Pada jam pelajaran terakhir, sebelum waktu pulang, Abiem diperbolehkan masuk kelas. Dia memanfaatkan kesempatan itu untuk meminta maaf kepada teman-temannya atas apa yang telah dia lakukan tadi pagi. Ketika bel pulang berdering, teman-teman sekelas meninggalkan ruangan.

"Awas!

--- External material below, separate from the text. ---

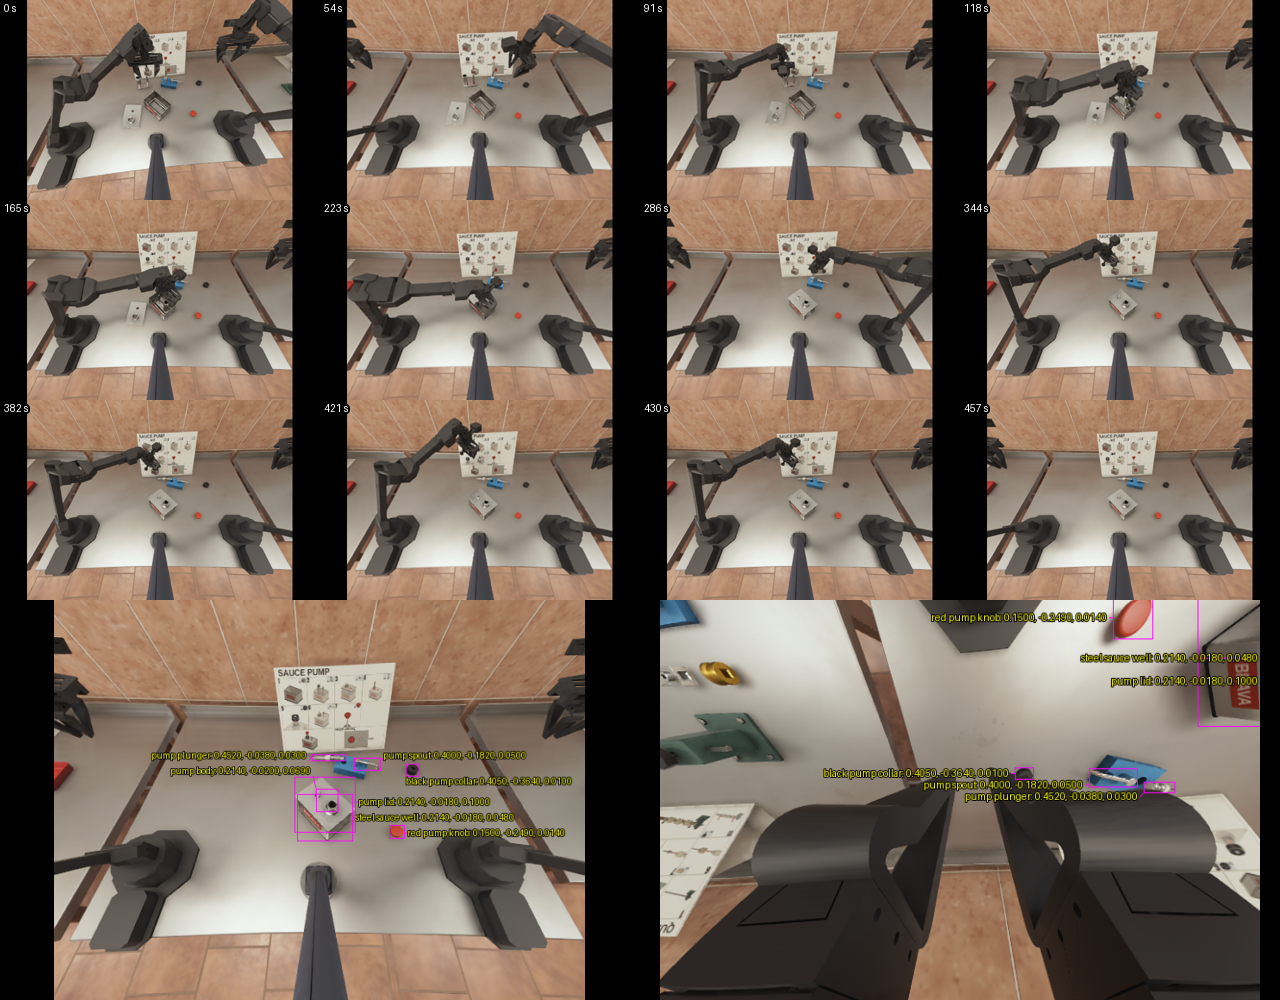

Gue akan balas perlakuan Lo ke gue dengan cara yang lebih menyakitkan!" Ancam Emon sebelum meninggalkan kelas. Ingin Abiem memukulnya lagi tapi dia sudah berjanji pada gurunya untuk tidak mengulangi lagi.

Abiem melihat Riri menyandang tasnya di bahu dan beranjak dari tempat duduknya. "Riri!" Cegah Abiem. Riri menghentikan langkahnya. "Maafkan aku karena tadi membentakmu. Kuharap, kamu tidak marah padaku." Kata Abiem.

Riri mendekati Abiem. "Sudah kumaafkan, Biem." Kata Riri. "Tapi, kenapa hari ini kamu tidak seperti Abiem yang selama ini kukenal?" Tanya Riri. Abiem menarik tangan Riri, mengajaknya duduk kembali. Dia lalu menceritakan semua masalah yang menimpa keluarganya. "Kamu harus kuat, Biem!" Kata Riri. "Selama ini, kamu yang selalu menguatkanku. Jika kamu jadi rapuh, bagaimana dengan aku?"

Abiem menggenggam tangan Riri. Kata-kata Riri menjadi penyemangat baru baginya.